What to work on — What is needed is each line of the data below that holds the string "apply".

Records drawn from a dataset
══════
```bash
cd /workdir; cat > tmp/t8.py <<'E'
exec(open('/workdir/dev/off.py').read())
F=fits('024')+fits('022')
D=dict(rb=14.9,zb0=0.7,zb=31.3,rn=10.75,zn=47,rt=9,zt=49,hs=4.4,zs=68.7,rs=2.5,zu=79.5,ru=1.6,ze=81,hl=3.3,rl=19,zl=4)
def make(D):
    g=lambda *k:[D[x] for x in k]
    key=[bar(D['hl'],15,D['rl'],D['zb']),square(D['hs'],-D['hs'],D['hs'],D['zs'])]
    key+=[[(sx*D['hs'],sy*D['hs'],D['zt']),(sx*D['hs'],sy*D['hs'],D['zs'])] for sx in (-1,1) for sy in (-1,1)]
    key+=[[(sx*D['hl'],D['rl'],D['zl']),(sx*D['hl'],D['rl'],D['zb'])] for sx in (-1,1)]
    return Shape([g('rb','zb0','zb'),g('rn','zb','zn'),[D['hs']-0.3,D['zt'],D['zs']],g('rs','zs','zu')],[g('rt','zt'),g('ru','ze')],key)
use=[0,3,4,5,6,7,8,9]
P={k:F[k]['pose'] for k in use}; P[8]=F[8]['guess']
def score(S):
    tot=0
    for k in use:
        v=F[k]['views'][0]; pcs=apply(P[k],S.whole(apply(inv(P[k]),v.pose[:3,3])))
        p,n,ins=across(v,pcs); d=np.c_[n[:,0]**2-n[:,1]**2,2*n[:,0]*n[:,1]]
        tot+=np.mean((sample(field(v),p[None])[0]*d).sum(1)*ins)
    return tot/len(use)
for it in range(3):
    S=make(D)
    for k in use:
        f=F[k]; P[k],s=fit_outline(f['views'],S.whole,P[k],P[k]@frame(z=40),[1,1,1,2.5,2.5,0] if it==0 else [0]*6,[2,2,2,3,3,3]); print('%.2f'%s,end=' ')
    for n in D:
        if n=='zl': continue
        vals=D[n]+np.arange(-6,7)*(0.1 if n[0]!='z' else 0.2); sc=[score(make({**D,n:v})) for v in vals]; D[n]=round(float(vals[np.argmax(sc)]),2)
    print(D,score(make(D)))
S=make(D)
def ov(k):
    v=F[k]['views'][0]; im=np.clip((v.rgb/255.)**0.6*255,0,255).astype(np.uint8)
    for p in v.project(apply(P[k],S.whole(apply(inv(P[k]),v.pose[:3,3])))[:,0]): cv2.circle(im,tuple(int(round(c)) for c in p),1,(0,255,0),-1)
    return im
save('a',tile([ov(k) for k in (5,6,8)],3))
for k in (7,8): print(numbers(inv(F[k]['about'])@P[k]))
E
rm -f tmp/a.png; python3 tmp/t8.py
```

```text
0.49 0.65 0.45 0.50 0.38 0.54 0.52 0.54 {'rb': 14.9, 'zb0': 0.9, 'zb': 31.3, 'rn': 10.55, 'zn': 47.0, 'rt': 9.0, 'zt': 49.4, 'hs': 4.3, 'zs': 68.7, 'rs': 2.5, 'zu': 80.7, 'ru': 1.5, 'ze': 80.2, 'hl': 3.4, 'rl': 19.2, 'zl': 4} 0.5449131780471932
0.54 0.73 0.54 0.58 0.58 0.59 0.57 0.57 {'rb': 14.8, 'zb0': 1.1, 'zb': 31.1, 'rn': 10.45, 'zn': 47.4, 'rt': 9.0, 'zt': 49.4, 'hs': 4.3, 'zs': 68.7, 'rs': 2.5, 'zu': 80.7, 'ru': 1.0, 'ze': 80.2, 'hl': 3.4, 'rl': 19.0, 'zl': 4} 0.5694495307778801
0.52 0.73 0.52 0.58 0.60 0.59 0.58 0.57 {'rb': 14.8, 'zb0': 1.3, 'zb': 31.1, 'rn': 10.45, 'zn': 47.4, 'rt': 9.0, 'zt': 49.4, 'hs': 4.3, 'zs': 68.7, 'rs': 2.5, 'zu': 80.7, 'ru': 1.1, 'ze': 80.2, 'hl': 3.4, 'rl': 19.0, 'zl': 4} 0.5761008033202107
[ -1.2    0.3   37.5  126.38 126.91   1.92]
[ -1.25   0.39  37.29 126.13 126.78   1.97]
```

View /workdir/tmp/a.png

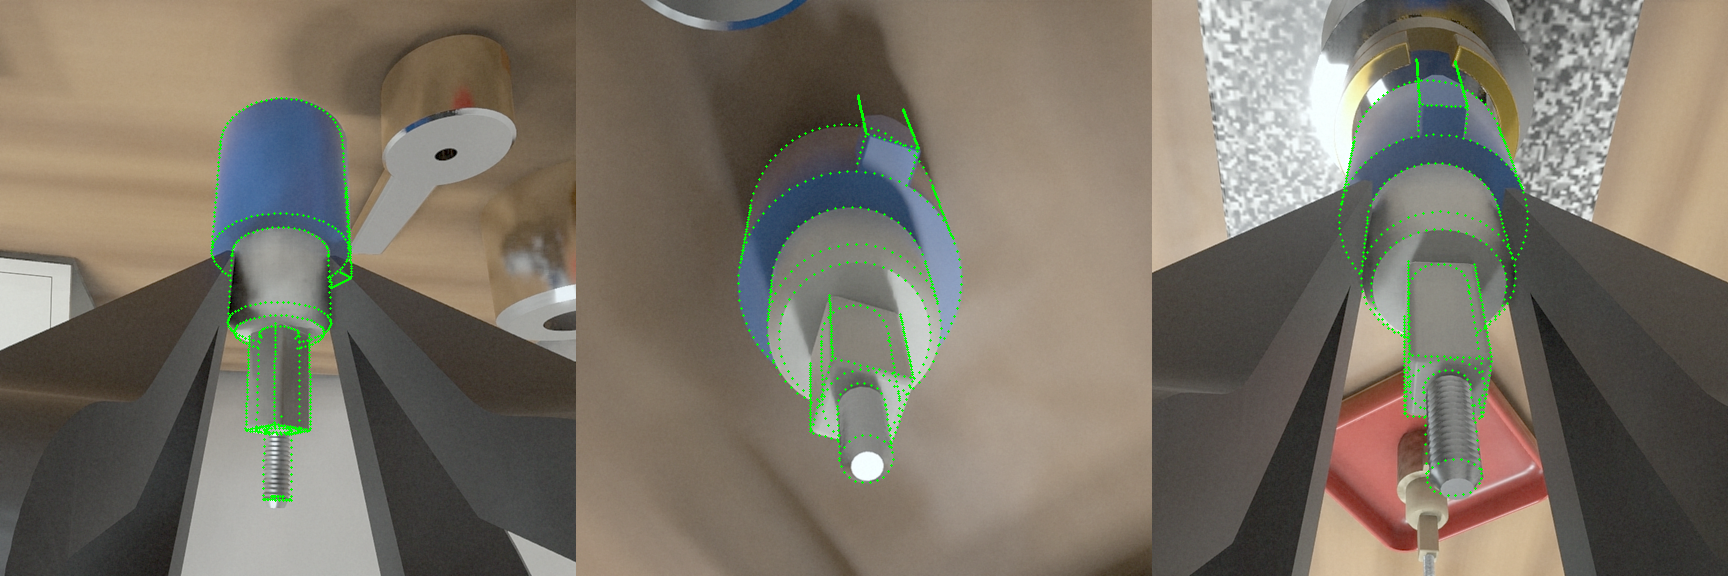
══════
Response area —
        v=F[k]['views'][0]; pcs=apply(P[k],S.whole(apply(inv(P[k]),v.pose[:3,3])))
    for p in v.project(apply(P[k],S.whole(apply(inv(P[k]),v.pose[:3,3])))[:,0]): cv2.circle(im,tuple(int(round(c)) for c in p),1,(0,255,0),-1)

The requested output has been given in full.